What is going on here? Rapaczynski is not a heartless man, and while Moglen is at odds with the university, he is not at war with it.

I think as we examine our status as winners of a global lottery we should not ignore the contours of the various different lotteries we have won. If you grow up in Warsaw in the 50s (privileged though you may be) you will be more skeptical of communal solutions, because you will have seen communal failure. Growing up in the US, a rebellious mind will turn on capitalism. Both views are "right," (something can be done with each) because both are essentially negations – both states are oppressive, because it is in the nature of states to oppress.

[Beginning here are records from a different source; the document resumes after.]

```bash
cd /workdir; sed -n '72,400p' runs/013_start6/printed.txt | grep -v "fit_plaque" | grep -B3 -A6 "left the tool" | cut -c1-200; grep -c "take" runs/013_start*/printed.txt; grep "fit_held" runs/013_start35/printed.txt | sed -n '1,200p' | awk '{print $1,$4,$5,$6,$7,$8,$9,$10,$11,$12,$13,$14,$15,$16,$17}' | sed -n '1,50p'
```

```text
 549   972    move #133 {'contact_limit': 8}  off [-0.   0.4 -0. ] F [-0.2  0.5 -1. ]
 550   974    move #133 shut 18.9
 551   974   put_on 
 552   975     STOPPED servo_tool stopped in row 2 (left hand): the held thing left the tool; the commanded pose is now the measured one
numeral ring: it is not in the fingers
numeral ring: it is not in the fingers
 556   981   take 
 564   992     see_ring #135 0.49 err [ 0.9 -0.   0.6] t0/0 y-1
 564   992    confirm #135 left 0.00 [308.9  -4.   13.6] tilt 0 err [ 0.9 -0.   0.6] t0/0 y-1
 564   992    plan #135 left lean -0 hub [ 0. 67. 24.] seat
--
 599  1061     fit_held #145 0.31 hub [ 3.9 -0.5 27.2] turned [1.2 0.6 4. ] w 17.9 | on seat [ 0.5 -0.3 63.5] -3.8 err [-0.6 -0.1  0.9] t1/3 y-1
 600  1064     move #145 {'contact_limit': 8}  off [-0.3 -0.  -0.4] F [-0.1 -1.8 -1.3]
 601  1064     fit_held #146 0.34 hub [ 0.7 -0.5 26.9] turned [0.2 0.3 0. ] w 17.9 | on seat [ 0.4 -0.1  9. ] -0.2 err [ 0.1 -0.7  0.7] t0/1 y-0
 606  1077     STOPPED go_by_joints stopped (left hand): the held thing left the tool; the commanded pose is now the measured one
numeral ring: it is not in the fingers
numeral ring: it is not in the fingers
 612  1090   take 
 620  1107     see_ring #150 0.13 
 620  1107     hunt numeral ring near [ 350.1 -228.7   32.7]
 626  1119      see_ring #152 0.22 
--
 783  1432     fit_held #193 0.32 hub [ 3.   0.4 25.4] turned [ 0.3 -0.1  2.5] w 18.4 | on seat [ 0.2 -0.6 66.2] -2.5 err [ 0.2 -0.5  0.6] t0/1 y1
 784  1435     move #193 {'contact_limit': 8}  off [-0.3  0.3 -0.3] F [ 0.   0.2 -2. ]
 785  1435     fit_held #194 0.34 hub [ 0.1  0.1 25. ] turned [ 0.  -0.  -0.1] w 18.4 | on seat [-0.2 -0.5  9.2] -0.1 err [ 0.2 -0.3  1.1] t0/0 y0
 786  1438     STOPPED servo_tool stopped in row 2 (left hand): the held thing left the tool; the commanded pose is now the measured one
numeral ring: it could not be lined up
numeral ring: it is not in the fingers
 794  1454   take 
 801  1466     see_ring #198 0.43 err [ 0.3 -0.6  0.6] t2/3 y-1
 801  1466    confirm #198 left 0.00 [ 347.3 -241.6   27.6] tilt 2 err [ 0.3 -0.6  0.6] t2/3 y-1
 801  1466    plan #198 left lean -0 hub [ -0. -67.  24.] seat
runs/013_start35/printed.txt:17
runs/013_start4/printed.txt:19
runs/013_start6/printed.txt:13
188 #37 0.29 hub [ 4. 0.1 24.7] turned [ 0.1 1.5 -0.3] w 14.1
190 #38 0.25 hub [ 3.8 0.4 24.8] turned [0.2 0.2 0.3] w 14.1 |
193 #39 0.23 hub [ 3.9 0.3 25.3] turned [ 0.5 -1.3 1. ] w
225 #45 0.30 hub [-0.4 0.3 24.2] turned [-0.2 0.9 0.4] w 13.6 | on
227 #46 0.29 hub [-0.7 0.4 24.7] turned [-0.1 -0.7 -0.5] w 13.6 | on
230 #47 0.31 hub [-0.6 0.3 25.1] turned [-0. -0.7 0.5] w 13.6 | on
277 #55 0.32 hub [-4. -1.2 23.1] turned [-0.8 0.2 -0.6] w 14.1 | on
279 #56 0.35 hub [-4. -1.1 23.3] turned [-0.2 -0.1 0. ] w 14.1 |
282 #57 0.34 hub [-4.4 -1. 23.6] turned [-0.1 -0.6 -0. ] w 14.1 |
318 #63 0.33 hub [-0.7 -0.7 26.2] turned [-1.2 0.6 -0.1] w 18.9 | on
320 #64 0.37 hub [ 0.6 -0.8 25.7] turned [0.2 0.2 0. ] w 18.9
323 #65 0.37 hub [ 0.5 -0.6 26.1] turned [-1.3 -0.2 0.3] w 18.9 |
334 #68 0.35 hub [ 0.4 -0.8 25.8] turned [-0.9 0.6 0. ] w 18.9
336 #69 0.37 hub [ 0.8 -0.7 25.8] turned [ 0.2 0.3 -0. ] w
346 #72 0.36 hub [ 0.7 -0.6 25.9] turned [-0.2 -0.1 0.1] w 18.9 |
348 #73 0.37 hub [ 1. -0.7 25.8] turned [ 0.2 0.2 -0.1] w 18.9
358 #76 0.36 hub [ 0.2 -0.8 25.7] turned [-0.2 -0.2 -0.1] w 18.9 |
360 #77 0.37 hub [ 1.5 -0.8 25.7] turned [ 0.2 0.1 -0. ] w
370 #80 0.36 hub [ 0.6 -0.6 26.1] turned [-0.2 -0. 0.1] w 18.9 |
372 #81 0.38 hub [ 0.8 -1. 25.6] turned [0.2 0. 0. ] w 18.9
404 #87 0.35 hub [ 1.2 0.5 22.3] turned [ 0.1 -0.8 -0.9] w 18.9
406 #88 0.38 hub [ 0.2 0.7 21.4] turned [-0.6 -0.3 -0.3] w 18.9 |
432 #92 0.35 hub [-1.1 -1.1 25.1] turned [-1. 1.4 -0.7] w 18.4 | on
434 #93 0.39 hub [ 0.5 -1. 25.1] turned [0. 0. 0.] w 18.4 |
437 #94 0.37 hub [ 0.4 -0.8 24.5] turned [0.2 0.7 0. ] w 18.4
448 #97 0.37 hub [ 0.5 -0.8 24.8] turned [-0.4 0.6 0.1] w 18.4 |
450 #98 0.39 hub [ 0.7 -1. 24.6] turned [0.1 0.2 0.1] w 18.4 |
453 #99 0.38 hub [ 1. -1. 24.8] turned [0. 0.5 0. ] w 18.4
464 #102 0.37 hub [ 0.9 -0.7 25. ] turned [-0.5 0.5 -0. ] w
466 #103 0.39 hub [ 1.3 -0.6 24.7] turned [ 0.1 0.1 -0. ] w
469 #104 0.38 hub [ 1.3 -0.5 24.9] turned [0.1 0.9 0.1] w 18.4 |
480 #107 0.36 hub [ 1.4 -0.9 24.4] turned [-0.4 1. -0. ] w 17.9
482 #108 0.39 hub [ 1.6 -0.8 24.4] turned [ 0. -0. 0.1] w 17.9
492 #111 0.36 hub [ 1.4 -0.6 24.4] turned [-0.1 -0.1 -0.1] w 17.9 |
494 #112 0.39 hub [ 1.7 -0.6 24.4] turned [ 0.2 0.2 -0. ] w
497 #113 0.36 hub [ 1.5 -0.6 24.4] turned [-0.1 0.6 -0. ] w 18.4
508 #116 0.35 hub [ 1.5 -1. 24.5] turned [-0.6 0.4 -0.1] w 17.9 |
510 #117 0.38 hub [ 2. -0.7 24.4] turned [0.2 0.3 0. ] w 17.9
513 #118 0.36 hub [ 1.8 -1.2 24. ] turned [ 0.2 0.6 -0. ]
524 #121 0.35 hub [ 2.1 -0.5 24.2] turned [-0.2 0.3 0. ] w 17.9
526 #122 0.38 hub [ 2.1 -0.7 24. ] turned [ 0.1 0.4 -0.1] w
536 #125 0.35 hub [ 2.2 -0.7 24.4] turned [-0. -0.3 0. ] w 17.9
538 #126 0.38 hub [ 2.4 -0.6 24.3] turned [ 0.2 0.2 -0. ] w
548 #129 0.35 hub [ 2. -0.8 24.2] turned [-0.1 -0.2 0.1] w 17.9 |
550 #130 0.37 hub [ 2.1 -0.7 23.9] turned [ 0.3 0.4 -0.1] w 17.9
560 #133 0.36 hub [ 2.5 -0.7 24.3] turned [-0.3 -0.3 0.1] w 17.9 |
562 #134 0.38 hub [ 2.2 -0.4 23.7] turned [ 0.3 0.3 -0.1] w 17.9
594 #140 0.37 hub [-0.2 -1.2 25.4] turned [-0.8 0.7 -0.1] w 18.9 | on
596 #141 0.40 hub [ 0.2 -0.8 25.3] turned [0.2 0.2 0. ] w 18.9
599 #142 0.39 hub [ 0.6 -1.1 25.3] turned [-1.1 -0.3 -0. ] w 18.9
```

Our own backgrounds compel us to create our own myths, many of them born of a critical view of where we were raised. Theodor’s family history in the DDR compels him to write that the Stasi are the progeny of the Gestapo, when in fact Nazi officers were prosecuted far more vigorously in the East than in the West (the Stasi were no saints but were in fact modeled on the MGB). I, meanwhile, can’t read about the 323 executions (more than half of which took place in one year, and 60 of which were executions of Nazi officers) and the writers who lost their jobs when they refused to conform to party ideals without thinking that the US has executed more than three times that many since 1976, and that as a nation we are no stranger to silencing writers for their political views.

We should, I think, try to be aware of our personal myths, born of personal backgrounds, as we proceed. We have an opportunity (maybe even a responsibility) to overthrow the old myths, but as we do so I worry that we will replace them with myths and folklore of our own.